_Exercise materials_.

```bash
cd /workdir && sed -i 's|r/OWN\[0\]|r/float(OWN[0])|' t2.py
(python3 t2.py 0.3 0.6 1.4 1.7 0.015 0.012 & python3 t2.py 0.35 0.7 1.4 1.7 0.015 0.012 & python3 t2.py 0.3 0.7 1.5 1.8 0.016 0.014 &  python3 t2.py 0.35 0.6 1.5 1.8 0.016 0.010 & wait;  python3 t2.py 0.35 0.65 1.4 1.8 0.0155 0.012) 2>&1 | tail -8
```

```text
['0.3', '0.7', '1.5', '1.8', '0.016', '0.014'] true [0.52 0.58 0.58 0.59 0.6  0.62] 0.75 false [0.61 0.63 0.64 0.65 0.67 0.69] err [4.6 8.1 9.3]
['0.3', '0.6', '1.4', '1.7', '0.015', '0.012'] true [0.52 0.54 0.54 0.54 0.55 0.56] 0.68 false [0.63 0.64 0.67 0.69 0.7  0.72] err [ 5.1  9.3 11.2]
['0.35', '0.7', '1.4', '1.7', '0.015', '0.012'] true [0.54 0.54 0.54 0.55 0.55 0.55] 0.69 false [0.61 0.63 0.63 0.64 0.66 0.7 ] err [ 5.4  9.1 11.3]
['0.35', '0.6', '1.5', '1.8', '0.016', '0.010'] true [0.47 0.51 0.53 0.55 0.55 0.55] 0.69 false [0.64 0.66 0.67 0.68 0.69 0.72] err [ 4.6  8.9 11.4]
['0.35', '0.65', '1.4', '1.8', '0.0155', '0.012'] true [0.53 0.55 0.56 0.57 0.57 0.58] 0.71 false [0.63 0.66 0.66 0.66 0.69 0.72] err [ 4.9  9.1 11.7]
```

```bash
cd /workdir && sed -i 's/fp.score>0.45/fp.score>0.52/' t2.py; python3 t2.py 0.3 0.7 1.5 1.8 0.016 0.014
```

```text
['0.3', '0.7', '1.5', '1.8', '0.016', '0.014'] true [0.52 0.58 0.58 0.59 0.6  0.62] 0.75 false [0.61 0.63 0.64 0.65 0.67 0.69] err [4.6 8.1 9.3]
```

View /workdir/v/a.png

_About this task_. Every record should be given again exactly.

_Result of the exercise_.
```bash
cd /workdir && sed -i 's|r/OWN\[0\]|r/float(OWN[0])|' t2.py
(python3 t2.py 0.3 0.6 1.4 1.7 0.015 0.012 & python3 t2.py 0.35 0.7 1.4 1.7 0.015 0.012 & python3 t2.py 0.3 0.7 1.5 1.8 0.016 0.014 &  python3 t2.py 0.35 0.6 1.5 1.8 0.016 0.010 & wait;  python3 t2.py 0.35 0.65 1.4 1.8 0.0155 0.012) 2>&1 | tail -8
```

```text
['0.3', '0.7', '1.5', '1.8', '0.016', '0.014'] true [0.52 0.58 0.58 0.59 0.6  0.62] 0.75 false [0.61 0.63 0.64 0.65 0.67 0.69] err [4.6 8.1 9.3]
['0.3', '0.6', '1.4', '1.7', '0.015', '0.012'] true [0.52 0.54 0.54 0.54 0.55 0.56] 0.68 false [0.63 0.64 0.67 0.69 0.7  0.72] err [ 5.1  9.3 11.2]
['0.35', '0.7', '1.4', '1.7', '0.015', '0.012'] true [0.54 0.54 0.54 0.55 0.55 0.55] 0.69 false [0.61 0.63 0.63 0.64 0.66 0.7 ] err [ 5.4  9.1 11.3]
['0.35', '0.6', '1.5', '1.8', '0.016', '0.010'] true [0.47 0.51 0.53 0.55 0.55 0.55] 0.69 false [0.64 0.66 0.67 0.68 0.69 0.72] err [ 4.6  8.9 11.4]
['0.35', '0.65', '1.4', '1.8', '0.0155', '0.012'] true [0.53 0.55 0.56 0.57 0.57 0.58] 0.71 false [0.63 0.66 0.66 0.66 0.69 0.72] err [ 4.9  9.1 11.7]
```

```bash
cd /workdir && sed -i 's/fp.score>0.45/fp.score>0.52/' t2.py; python3 t2.py 0.3 0.7 1.5 1.8 0.016 0.014
```

```text
['0.3', '0.7', '1.5', '1.8', '0.016', '0.014'] true [0.52 0.58 0.58 0.59 0.6  0.62] 0.75 false [0.61 0.63 0.64 0.65 0.67 0.69] err [4.6 8.1 9.3]
```

View /workdir/v/a.png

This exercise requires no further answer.